What is most relevant therapeutically, though, is what happens next.

Following administration, the brain enters a transient state of enhanced neuroplasticity. This is a temporary window in which neural connectivity becomes more flexible, more responsive, and more open to forming new patterns. Long-held thoughts loosen their grip. Rigid emotional responses soften. The mind becomes, briefly, more capable of change.

It is within this window of neuroplasticity that the real therapeutic work takes place.

Ketamine is a powerful tool. Used carefully and within the right framework, it can support meaningful and lasting change. Used in isolation, as an infusion without a structured therapeutic framework around it, its benefits tend to fade quickly. The medicine creates the conditions for change. It is psychotherapy, delivered as ketamine-assisted psychotherapy, supported by neuromodulation through TMS, that uses those conditions to make change last.

This is the foundation of how we work.

An Integrated Programme

Ketamine on its own is a short-term intervention. Without a therapeutic framework around it, the symptom relief it can produce, while sometimes striking, tends not to last. That is why our programme is built around the medicine, not delivered through it alone.

The programme draws on three integrated modalities, each playing a distinct role in supporting lasting change.

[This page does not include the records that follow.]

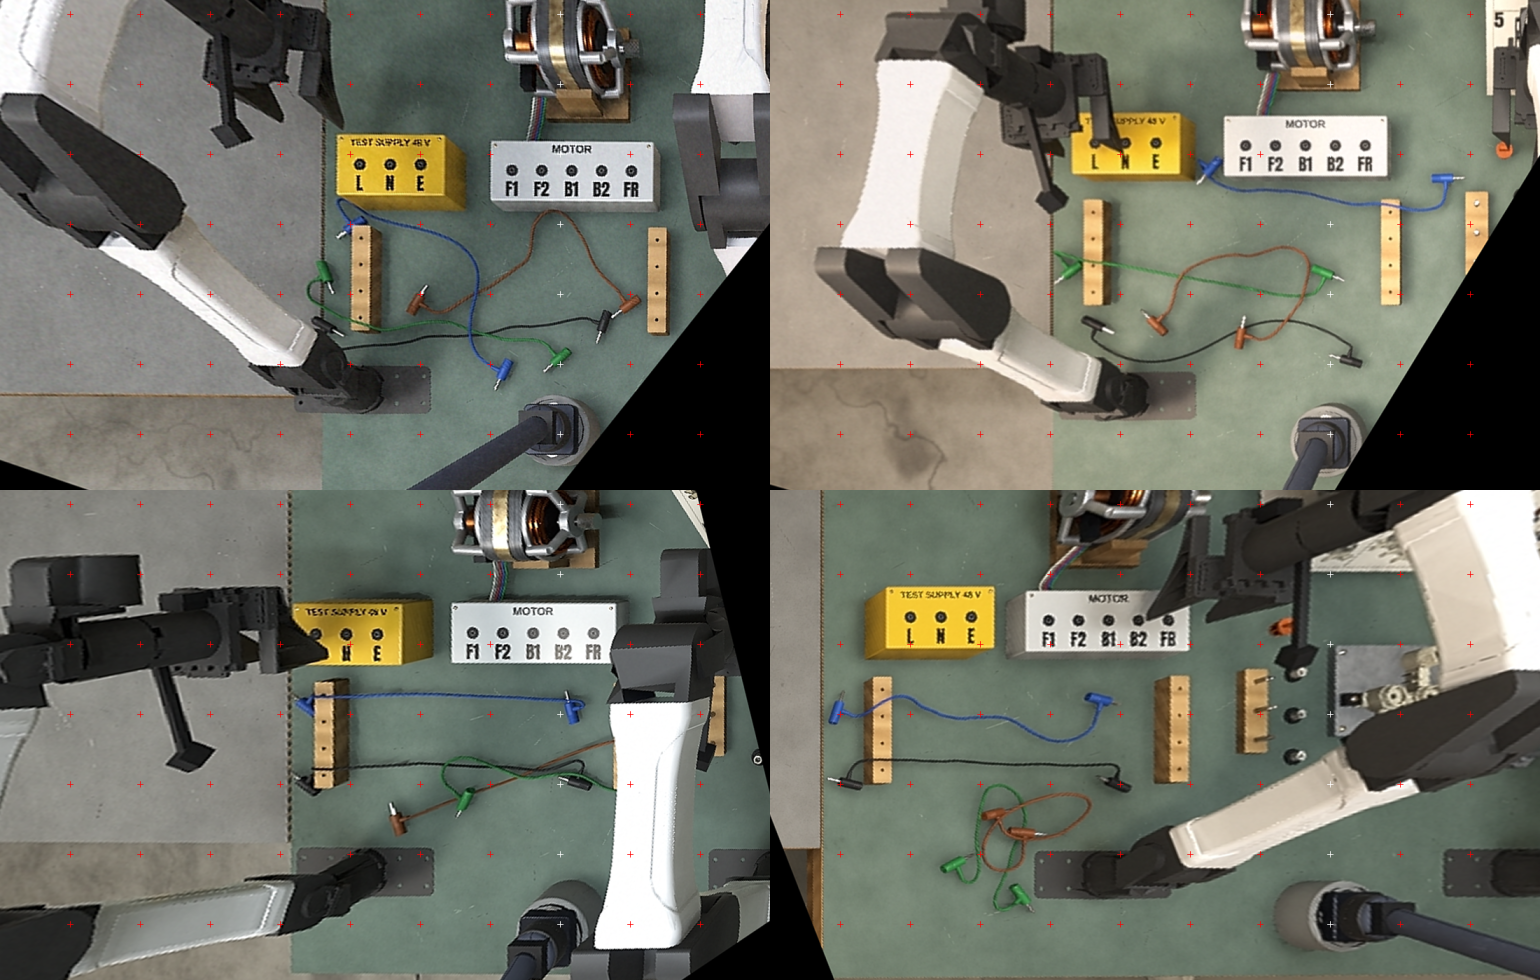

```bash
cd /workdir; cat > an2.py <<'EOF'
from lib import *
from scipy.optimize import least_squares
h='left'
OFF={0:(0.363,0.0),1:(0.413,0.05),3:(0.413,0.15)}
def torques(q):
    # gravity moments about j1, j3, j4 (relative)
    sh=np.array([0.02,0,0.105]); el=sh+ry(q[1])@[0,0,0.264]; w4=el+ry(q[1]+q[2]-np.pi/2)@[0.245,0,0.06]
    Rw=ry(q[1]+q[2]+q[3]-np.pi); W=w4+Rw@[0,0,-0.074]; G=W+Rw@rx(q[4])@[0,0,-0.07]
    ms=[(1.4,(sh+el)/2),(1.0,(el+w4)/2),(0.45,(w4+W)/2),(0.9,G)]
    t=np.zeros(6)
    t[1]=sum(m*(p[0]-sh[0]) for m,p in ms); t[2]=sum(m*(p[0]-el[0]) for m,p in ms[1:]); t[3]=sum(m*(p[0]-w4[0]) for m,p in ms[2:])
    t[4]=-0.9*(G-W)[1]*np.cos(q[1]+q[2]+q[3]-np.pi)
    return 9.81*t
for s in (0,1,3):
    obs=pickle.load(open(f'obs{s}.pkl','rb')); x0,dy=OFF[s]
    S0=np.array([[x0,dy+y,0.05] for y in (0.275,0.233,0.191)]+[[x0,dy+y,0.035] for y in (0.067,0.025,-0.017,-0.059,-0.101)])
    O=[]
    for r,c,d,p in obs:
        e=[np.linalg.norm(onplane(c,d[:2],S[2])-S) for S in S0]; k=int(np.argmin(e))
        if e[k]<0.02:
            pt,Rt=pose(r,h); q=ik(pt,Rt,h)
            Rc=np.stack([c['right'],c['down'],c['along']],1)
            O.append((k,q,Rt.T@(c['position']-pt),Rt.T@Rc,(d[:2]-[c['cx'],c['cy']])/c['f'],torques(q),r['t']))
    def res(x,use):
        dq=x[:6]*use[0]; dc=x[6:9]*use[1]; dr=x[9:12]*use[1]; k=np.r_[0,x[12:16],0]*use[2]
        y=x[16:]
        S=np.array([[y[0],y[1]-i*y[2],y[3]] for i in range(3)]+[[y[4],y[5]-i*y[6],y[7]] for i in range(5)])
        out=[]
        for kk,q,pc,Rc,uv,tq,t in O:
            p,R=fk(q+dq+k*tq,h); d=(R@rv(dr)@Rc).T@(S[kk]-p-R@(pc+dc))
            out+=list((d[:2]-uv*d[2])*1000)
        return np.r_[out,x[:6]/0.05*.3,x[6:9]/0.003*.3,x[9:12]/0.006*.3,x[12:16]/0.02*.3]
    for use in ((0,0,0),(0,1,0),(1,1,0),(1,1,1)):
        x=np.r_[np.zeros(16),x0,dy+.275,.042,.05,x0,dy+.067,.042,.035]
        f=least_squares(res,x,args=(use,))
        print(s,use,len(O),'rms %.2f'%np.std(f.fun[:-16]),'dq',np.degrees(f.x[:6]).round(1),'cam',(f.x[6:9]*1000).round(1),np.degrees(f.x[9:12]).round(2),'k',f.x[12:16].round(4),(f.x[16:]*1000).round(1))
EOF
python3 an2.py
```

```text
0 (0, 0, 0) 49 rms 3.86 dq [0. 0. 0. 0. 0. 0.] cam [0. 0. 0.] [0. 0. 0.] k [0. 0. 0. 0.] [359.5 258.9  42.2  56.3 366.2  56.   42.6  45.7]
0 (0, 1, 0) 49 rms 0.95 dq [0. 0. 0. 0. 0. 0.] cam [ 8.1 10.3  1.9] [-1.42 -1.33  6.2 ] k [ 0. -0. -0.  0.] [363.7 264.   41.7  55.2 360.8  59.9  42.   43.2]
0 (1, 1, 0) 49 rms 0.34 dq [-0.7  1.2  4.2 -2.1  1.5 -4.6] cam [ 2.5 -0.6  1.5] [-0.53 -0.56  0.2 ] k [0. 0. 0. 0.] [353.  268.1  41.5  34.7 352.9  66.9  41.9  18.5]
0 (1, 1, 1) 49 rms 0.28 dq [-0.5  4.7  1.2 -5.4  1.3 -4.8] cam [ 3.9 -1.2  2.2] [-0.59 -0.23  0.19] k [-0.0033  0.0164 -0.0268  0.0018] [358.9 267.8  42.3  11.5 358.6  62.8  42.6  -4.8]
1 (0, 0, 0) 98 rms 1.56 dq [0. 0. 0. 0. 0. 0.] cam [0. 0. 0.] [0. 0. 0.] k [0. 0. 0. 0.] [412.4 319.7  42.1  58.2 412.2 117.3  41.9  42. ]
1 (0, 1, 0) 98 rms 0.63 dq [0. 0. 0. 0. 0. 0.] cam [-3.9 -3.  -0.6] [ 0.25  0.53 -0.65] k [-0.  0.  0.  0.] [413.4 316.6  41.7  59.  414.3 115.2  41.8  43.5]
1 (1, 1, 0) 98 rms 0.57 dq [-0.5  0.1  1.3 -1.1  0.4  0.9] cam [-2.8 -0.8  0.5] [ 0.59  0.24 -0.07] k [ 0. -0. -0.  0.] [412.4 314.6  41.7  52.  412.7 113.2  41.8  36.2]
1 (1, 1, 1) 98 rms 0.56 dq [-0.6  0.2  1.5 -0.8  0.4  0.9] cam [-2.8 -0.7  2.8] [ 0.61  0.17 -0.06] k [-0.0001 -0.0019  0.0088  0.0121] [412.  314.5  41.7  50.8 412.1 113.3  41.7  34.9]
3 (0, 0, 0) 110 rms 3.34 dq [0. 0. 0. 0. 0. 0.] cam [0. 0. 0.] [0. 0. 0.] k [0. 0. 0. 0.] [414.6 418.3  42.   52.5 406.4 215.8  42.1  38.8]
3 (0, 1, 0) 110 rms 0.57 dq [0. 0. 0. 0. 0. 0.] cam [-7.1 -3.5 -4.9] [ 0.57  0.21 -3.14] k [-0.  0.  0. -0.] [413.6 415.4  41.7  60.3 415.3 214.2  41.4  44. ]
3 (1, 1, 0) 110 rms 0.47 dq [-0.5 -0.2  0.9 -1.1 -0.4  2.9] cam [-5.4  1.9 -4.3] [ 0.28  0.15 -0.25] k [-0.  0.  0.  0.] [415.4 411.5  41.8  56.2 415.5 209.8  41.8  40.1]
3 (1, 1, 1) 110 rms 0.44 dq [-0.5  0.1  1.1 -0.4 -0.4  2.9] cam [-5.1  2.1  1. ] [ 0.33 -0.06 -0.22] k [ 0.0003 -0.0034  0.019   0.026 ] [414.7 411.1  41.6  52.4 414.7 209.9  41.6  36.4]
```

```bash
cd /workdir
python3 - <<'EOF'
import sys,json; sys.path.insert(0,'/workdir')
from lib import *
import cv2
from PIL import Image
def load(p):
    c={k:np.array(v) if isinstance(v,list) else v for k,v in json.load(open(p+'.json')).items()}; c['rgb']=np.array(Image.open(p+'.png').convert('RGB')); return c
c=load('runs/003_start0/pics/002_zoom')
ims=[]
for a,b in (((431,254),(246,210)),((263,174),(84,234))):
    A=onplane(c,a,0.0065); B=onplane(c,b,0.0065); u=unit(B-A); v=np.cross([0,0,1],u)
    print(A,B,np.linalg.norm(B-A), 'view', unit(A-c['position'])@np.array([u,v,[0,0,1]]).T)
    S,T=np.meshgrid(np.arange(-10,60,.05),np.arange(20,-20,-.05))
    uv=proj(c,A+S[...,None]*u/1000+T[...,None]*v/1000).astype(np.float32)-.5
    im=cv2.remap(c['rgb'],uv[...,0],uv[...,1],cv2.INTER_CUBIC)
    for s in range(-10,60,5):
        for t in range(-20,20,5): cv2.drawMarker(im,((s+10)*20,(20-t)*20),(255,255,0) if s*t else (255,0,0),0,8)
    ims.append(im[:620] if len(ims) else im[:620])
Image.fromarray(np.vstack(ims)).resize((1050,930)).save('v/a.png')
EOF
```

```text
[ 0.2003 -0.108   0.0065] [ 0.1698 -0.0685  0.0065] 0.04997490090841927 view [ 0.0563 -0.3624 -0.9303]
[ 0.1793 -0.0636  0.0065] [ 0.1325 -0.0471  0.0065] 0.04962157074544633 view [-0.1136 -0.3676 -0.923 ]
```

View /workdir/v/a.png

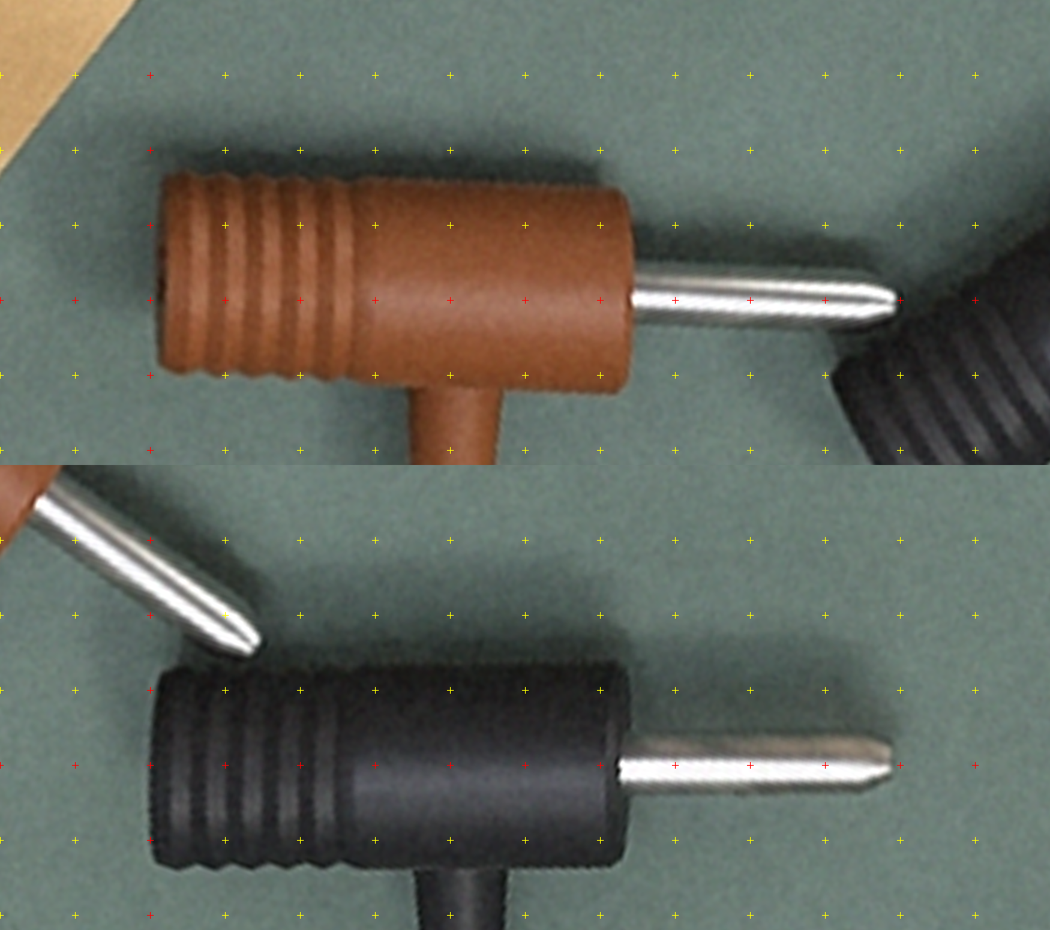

Ketamine. The medicine is delivered either intramuscularly or intravenously, with the route chosen on a per-patient basis following full clinical assessment. Each session takes place in a calm, professionally staffed clinical environment, with a consultant present for oversight and continuous physiological monitoring throughout.

Ketamine-Assisted Psychotherapy (KAP). Each ketamine session is paired with skilled psychotherapeutic support, before, during, and after the medicine session. This is where the neuroplastic window described above is actually put to use. The therapist’s role is not to direct the experience but to help you prepare for it, hold space during it, and make sense of the insights that emerge from it afterwards.

Transcranial Magnetic Stimulation (TMS). Alongside the ketamine and the psychotherapy, we incorporate TMS, a well-established, non-invasive neuromodulation treatment that uses targeted magnetic pulses to stimulate the mood-regulating regions of the brain. Used in parallel with ketamine and KAP, TMS supports the brain’s adaptation to the new patterns the therapeutic work is creating.

The number of sessions, route of administration, and pacing of TMS are tailored to you based on your initial assessments. There is no single fixed package because no two presentations are alike. What is consistent is the pathway’s structure and the depth of clinical and therapeutic support around you at every stage.

This is why we describe this as a programme, not an infusion service.

Conditions We Treat

Our programme is currently offered for adults living with the following conditions, particularly where standard treatments have not provided sufficient relief.

Treatment-resistant depression. This is the indication for which the evidence base is strongest. For people who have not responded to two or more antidepressants, or who have not achieved lasting benefit from psychological therapy, ketamine-assisted psychotherapy can produce clinically meaningful reductions in depressive symptoms, often with a speed of onset that conventional antidepressants cannot match.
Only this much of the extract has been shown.